Clariscience: Storia dell’elettrocardiografo

Come tutti sappiamo, l’elettrocardiografo è lo strumento necessario per l’esecuzione dell’elettrocardiogramma (ECG), un esame diagnostico che consente di registrare e riprodurre graficamente in un tracciato l’attività elettrica del cuore e, dunque, di verificare il corretto funzionamento dell’organo. È un dispositivo medico affascinante, perché è come se trascrivesse i pensieri del cuore.

Tutti noi lo conosciamo, ma forse non sappiamo com’è nato e quale è stato il suo sviluppo nel tempo.

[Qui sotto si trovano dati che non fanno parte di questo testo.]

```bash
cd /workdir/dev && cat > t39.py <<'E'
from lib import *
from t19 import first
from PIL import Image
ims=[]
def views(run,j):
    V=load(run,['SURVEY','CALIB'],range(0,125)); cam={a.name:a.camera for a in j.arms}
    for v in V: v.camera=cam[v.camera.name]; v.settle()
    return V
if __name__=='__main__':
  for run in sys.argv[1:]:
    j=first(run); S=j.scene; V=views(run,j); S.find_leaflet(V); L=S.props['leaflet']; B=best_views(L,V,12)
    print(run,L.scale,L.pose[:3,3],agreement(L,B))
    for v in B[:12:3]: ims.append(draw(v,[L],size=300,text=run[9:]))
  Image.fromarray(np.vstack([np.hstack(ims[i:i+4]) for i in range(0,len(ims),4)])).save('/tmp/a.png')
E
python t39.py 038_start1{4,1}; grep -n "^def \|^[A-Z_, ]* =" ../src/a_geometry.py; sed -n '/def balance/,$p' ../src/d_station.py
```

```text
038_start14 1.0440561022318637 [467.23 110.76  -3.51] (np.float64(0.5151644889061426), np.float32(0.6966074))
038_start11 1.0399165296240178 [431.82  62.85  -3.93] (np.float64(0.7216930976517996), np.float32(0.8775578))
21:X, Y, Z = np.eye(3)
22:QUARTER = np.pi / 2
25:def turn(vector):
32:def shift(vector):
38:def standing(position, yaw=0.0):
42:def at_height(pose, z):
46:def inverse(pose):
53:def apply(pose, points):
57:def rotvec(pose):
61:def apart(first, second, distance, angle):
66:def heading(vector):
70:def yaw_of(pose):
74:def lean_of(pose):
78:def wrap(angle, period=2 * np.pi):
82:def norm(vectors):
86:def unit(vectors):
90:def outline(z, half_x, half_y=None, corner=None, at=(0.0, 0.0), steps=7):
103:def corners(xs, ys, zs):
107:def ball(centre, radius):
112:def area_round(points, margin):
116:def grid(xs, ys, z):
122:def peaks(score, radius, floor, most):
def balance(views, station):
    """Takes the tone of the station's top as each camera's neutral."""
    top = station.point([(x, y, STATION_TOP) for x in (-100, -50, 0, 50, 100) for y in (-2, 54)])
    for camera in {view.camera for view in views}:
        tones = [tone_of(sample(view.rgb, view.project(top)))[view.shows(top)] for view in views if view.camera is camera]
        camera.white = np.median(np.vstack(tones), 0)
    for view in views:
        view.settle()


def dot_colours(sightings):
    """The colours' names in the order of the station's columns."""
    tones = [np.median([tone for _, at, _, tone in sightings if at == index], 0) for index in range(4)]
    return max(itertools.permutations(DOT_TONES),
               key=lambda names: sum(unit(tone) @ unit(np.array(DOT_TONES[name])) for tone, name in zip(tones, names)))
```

È stato Carlo Matteucci a scoprire la corrente muscolare, ossia il fenomeno elettrico connesso allo sforzo muscolare e all’attività del cuore.

Matteucci, fisico e fisiologo italiano nato nel 1811, con i mezzi tecnologicamente limitati di cui disponeva, portò avanti i suoi esperimenti con la pila muscolare della rana (una colonna di segmenti di muscolo) e con la pila muscolare di cuore di piccione.

Fu poi la volta di Alexander Muirhead, un ingegnere elettronico che si inventò di collegare dei fili al polso di un paziente con la febbre per ottenere una registrazione del battito cardiaco. Questo avvenne nel 1872 al St. Bartholomew’s Hospital.

Nel 1878 J.S. Burdon Sanderson e F.J.M. Page, due fisiologi britannici, provarono a collegare gli elettrodi di un galvanometro alla base e all’apice del cuore di una rana e descrissero per la prima volta la variazione del potenziale elettrico associata al ciclo cardiaco.

Il primo approccio sistematico al cuore dal punto di vista elettrico fu messo in atto da Augustus Desiré Waller, al St. Mary’s Hospital di Paddington, Londra.

Nel 1887, infatti, Waller realizzò il primo elettrocardiogramma, ottenuto usando un elettrometro capillare di Lippmann con elettrodi posizionati sul torace e sul dorso, a dimostrazione del fatto che l’attività elettrica del cuore precede la contrazione. Il suo elettrocardiografo consisteva in un elettrometro capillare fissato a un proiettore: la traccia del battito cardiaco veniva proiettata su una lastra fotografica che, a sua volta era fissata a un trenino giocattolo; ciò permise di registrare il battito cardiaco in tempo reale.

Il passo in avanti decisivo fu compiuto da Willem Einthoven con il suo galvanometro, costruito nel 1903, strumento di misura per piccole intensità di corrente (fino  a 10-12 A) inventato da Luigi Galvani per registrare i movimento del cuore, modificato da Einthoven stesso per farlo diventare più sensibile.

Fu proprio Einthoven a introdurre il termine elettrocardiogramma nel 1893. Questo apparecchio permise la descrizione di vari tracciati elettrocardiografici associati a diverse malattie cardiovascolari.

La scoperta, inoltre, valse a Einthoven il Premio Nobel per la medicina che ricevette nel 1924.

L’elettrocardiografo di quel tempo era un voluminoso apparecchio di laboratorio, uno strumento molto ingombrante, che poteva essere utilizzato solo negli ospedali; venne poi modificato per diventare portatile, versatile e affidabile.

 

Nel 1937, il medico giapponese Tarō Takemi inventò la prima macchina elettrocardiografica portatile e nel 1948 venne scritto il primo trattato italiano di elettrocardiografia da Daniele Sibilia.

Sebbene i principi di base di quell’epoca siano tuttora in uso, molti progressi sono stati fatti nell’elettrocardiografia nel corso degli anni. Nel tempo la strumentazione si è notevolmente evoluta e sono disponibili sistemi elettronici compatti che spesso includono l’interpretazione computerizzata dell’elettrocardiogramma.